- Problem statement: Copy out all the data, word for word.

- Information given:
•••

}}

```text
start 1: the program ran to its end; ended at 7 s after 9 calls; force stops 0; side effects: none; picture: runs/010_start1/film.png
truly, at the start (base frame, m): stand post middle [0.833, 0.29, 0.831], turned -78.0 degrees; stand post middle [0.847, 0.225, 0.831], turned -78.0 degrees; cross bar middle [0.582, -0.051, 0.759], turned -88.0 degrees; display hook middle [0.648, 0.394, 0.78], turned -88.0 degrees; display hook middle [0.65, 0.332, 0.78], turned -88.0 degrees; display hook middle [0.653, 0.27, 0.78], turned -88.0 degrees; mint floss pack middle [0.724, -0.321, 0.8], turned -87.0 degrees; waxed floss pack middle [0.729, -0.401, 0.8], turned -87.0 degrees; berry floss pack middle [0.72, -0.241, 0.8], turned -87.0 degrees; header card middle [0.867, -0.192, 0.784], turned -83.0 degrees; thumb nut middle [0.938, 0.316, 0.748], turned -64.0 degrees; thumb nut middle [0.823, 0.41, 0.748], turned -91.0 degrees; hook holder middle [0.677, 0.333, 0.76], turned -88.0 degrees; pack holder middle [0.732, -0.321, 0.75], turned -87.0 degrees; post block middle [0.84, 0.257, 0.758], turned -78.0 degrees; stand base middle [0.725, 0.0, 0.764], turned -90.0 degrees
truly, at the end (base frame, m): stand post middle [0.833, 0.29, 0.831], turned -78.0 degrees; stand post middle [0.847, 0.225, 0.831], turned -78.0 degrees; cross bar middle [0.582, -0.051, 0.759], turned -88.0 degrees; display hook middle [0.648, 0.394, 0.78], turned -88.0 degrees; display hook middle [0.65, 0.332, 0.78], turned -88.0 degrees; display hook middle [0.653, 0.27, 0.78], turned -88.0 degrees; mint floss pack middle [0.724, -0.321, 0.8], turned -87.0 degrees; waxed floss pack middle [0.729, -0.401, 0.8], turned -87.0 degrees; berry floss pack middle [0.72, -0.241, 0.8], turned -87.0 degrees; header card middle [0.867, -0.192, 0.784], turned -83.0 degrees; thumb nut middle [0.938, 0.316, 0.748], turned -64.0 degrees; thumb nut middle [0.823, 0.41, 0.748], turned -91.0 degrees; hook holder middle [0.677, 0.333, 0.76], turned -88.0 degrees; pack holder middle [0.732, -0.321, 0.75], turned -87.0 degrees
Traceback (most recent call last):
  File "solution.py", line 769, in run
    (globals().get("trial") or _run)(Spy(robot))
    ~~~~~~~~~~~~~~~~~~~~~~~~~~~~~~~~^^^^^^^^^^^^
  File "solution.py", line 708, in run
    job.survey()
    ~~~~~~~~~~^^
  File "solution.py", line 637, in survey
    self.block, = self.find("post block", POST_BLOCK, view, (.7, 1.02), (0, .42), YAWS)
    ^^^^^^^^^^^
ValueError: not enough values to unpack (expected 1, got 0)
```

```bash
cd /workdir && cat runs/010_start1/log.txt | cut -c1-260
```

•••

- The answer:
}}

```text
start 1: the program ran to its end; ended at 7 s after 9 calls; force stops 0; side effects: none; picture: runs/010_start1/film.png
truly, at the start (base frame, m): stand post middle [0.833, 0.29, 0.831], turned -78.0 degrees; stand post middle [0.847, 0.225, 0.831], turned -78.0 degrees; cross bar middle [0.582, -0.051, 0.759], turned -88.0 degrees; display hook middle [0.648, 0.394, 0.78], turned -88.0 degrees; display hook middle [0.65, 0.332, 0.78], turned -88.0 degrees; display hook middle [0.653, 0.27, 0.78], turned -88.0 degrees; mint floss pack middle [0.724, -0.321, 0.8], turned -87.0 degrees; waxed floss pack middle [0.729, -0.401, 0.8], turned -87.0 degrees; berry floss pack middle [0.72, -0.241, 0.8], turned -87.0 degrees; header card middle [0.867, -0.192, 0.784], turned -83.0 degrees; thumb nut middle [0.938, 0.316, 0.748], turned -64.0 degrees; thumb nut middle [0.823, 0.41, 0.748], turned -91.0 degrees; hook holder middle [0.677, 0.333, 0.76], turned -88.0 degrees; pack holder middle [0.732, -0.321, 0.75], turned -87.0 degrees; post block middle [0.84, 0.257, 0.758], turned -78.0 degrees; stand base middle [0.725, 0.0, 0.764], turned -90.0 degrees
truly, at the end (base frame, m): stand post middle [0.833, 0.29, 0.831], turned -78.0 degrees; stand post middle [0.847, 0.225, 0.831], turned -78.0 degrees; cross bar middle [0.582, -0.051, 0.759], turned -88.0 degrees; display hook middle [0.648, 0.394, 0.78], turned -88.0 degrees; display hook middle [0.65, 0.332, 0.78], turned -88.0 degrees; display hook middle [0.653, 0.27, 0.78], turned -88.0 degrees; mint floss pack middle [0.724, -0.321, 0.8], turned -87.0 degrees; waxed floss pack middle [0.729, -0.401, 0.8], turned -87.0 degrees; berry floss pack middle [0.72, -0.241, 0.8], turned -87.0 degrees; header card middle [0.867, -0.192, 0.784], turned -83.0 degrees; thumb nut middle [0.938, 0.316, 0.748], turned -64.0 degrees; thumb nut middle [0.823, 0.41, 0.748], turned -91.0 degrees; hook holder middle [0.677, 0.333, 0.76], turned -88.0 degrees; pack holder middle [0.732, -0.321, 0.75], turned -87.0 degrees
Traceback (most recent call last):
  File "solution.py", line 769, in run
    (globals().get("trial") or _run)(Spy(robot))
    ~~~~~~~~~~~~~~~~~~~~~~~~~~~~~~~~^^^^^^^^^^^^
  File "solution.py", line 708, in run
    job.survey()
    ~~~~~~~~~~^^
  File "solution.py", line 637, in survey
    self.block, = self.find("post block", POST_BLOCK, view, (.7, 1.02), (0, .42), YAWS)
    ^^^^^^^^^^^
ValueError: not enough values to unpack (expected 1, got 0)
```

```bash
cd /workdir && cat runs/010_start1/log.txt | cut -c1-260
```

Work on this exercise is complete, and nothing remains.